In a blog post published ahead of the ongoing SIBEC conference in Spain, the Leisure Database Company director highlighted how most major businesses have set up ‘disruption’ teams looking at how new technology can change the face of delivery. Failure to do so, he says, means businesses risk seeing their value washed away by technological sea changes.
Minton cited the example of Weight Watchers, which this year saw its stock drop 92 per cent from its all-time, as weight loss apps and Youtube videos have eaten away at the company’s core offering.
Highlighting the rise of third-party booking platforms such as Uber, Airbnb and the fitness-focused ClassPass, Minton points out that these companies have succeeded by “developing a business plan which bypasses the industry and its providers and goes direct to the consumer.”
Minton calls for fitness businesses to open up their data platforms and give access to application program interfaces (APIs), so that developers can create new ways to bring fitness experiences to the consumer while involving the industry.

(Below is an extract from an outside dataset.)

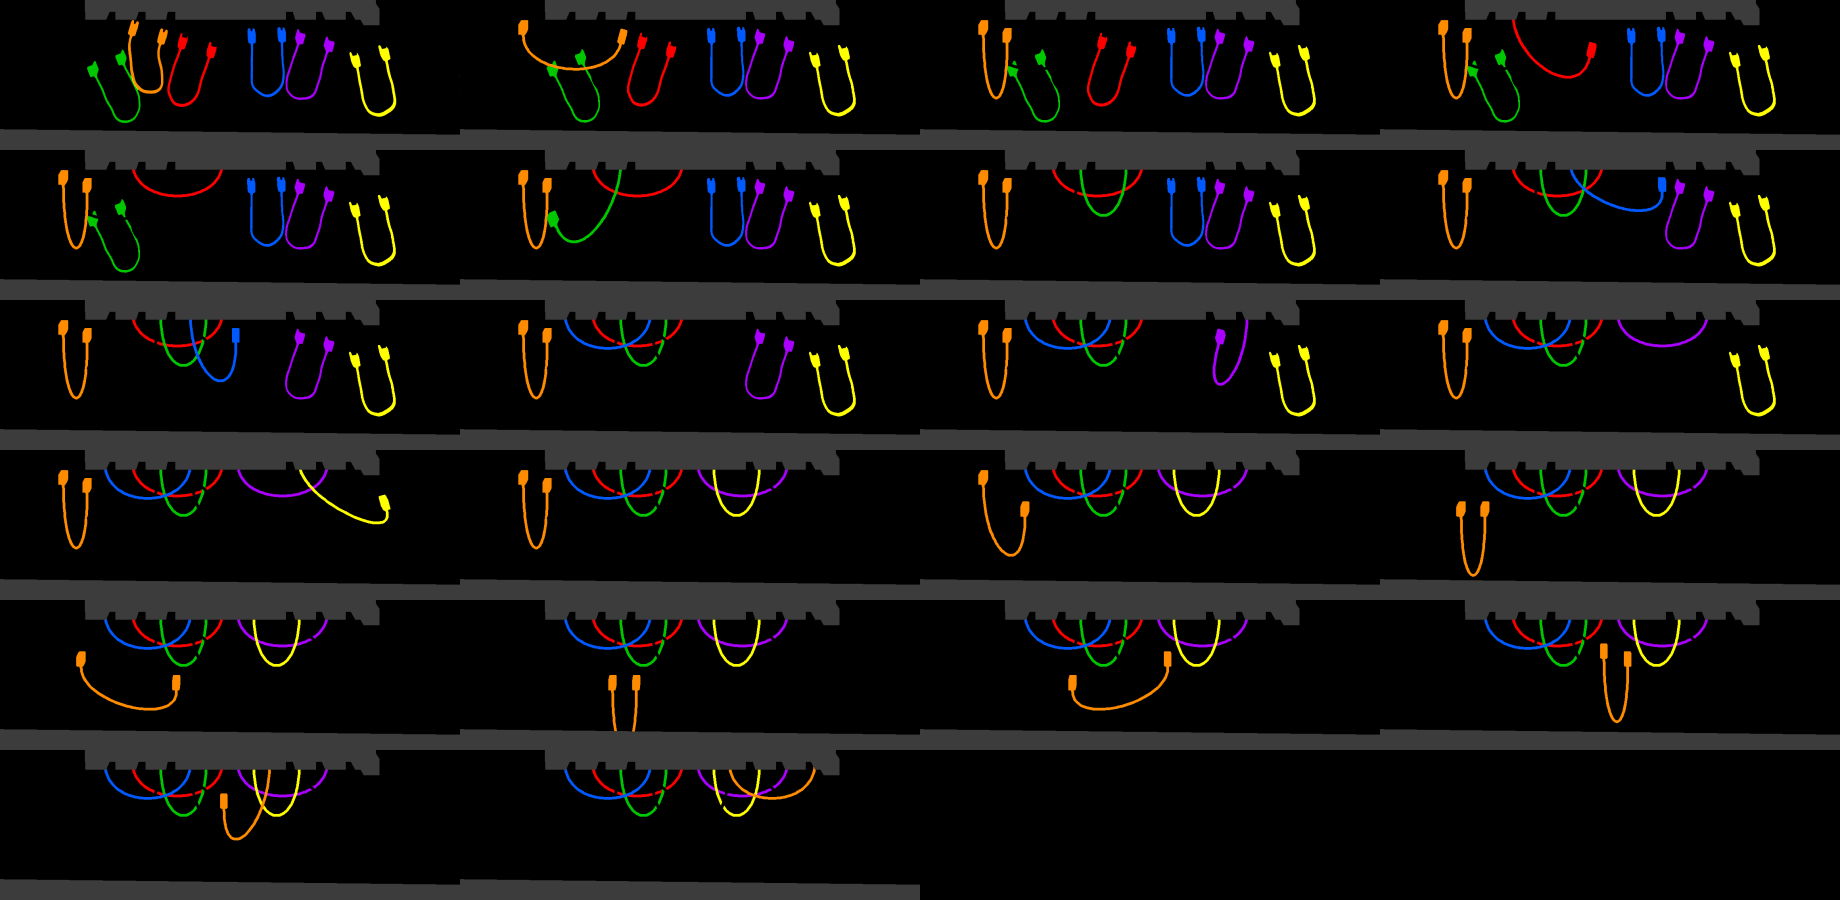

He concedes this will require firms to to become more transparent with their business models, but says “that’s no bad thing” when it comes to working together for the sake of the industry.
“In 2016 we need a new organisation fighting for and concentrating on the fitness industry,” writes Minton. “If we don’t, then aggregators, bloggers, unboxing channels, trackers, wearables and an app for everything will win over the consumer.”
Minton’s words echo the thoughts of Les Mills UK chief executive Martin Franklin and global markets COO Keith Burnet, who recently told Health Club Management that a reluctance to ‘get digital’ and re-engineer a business towards innovation and experiences can prove fatal.
“It’s scary to think that a business can fall away so quickly, but these are the dangers if you fail to embrace digital,” said Burnet.